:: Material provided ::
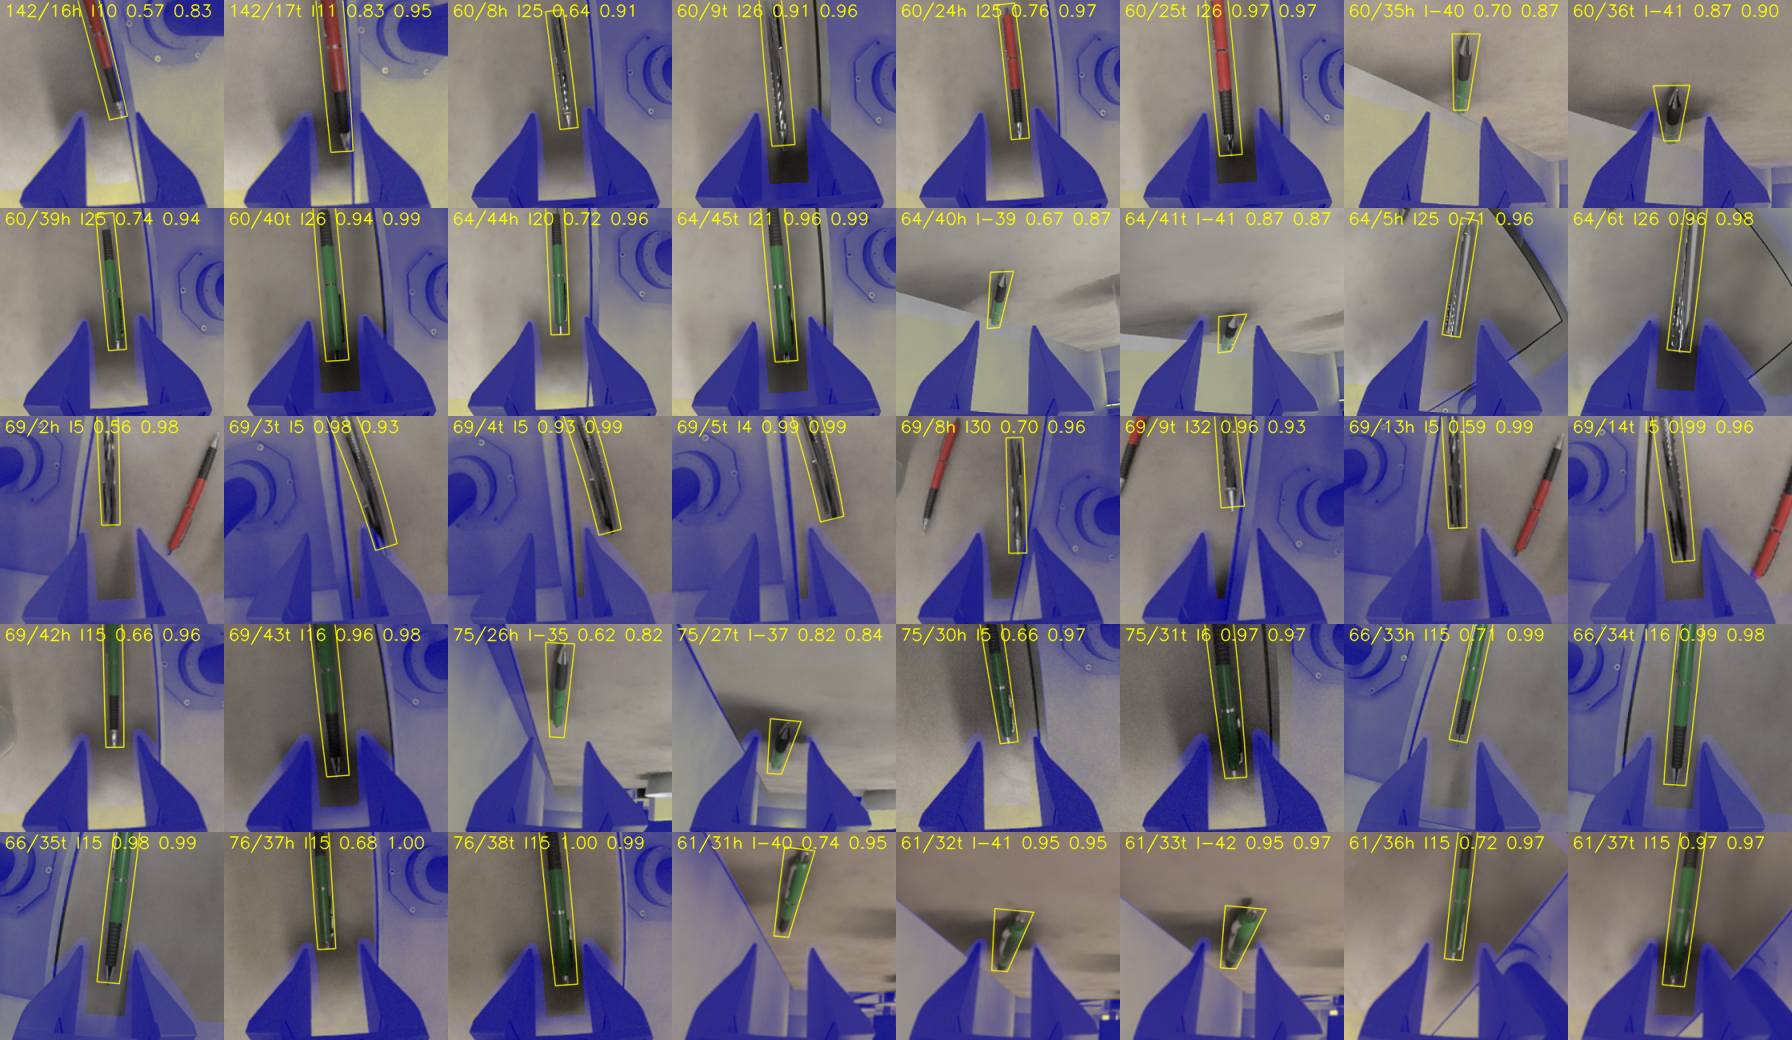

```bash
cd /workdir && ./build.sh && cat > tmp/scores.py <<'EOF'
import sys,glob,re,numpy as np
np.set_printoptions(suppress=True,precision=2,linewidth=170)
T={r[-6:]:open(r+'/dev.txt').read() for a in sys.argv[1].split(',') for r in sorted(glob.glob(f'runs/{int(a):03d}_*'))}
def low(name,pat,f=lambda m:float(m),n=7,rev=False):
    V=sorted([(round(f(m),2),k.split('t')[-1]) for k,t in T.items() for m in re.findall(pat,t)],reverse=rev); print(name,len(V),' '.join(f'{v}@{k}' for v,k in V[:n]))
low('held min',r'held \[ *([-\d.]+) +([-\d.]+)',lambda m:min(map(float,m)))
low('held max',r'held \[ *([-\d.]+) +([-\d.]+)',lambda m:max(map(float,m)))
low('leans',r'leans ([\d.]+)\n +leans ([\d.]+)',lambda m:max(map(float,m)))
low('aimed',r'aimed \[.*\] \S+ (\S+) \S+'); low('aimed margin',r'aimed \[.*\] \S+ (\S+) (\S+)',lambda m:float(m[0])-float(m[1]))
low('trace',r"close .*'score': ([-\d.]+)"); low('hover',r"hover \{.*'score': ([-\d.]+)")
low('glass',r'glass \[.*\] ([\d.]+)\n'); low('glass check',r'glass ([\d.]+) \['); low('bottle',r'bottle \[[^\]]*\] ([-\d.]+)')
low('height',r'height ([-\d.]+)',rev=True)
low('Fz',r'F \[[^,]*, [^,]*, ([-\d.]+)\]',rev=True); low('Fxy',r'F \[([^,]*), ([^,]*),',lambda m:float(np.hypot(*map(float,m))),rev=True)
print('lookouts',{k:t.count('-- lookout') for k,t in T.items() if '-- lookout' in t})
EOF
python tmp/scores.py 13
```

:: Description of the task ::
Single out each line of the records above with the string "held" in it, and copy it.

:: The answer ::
low('held min',r'held \[ *([-\d.]+) +([-\d.]+)',lambda m:min(map(float,m)))
low('held max',r'held \[ *([-\d.]+) +([-\d.]+)',lambda m:max(map(float,m)))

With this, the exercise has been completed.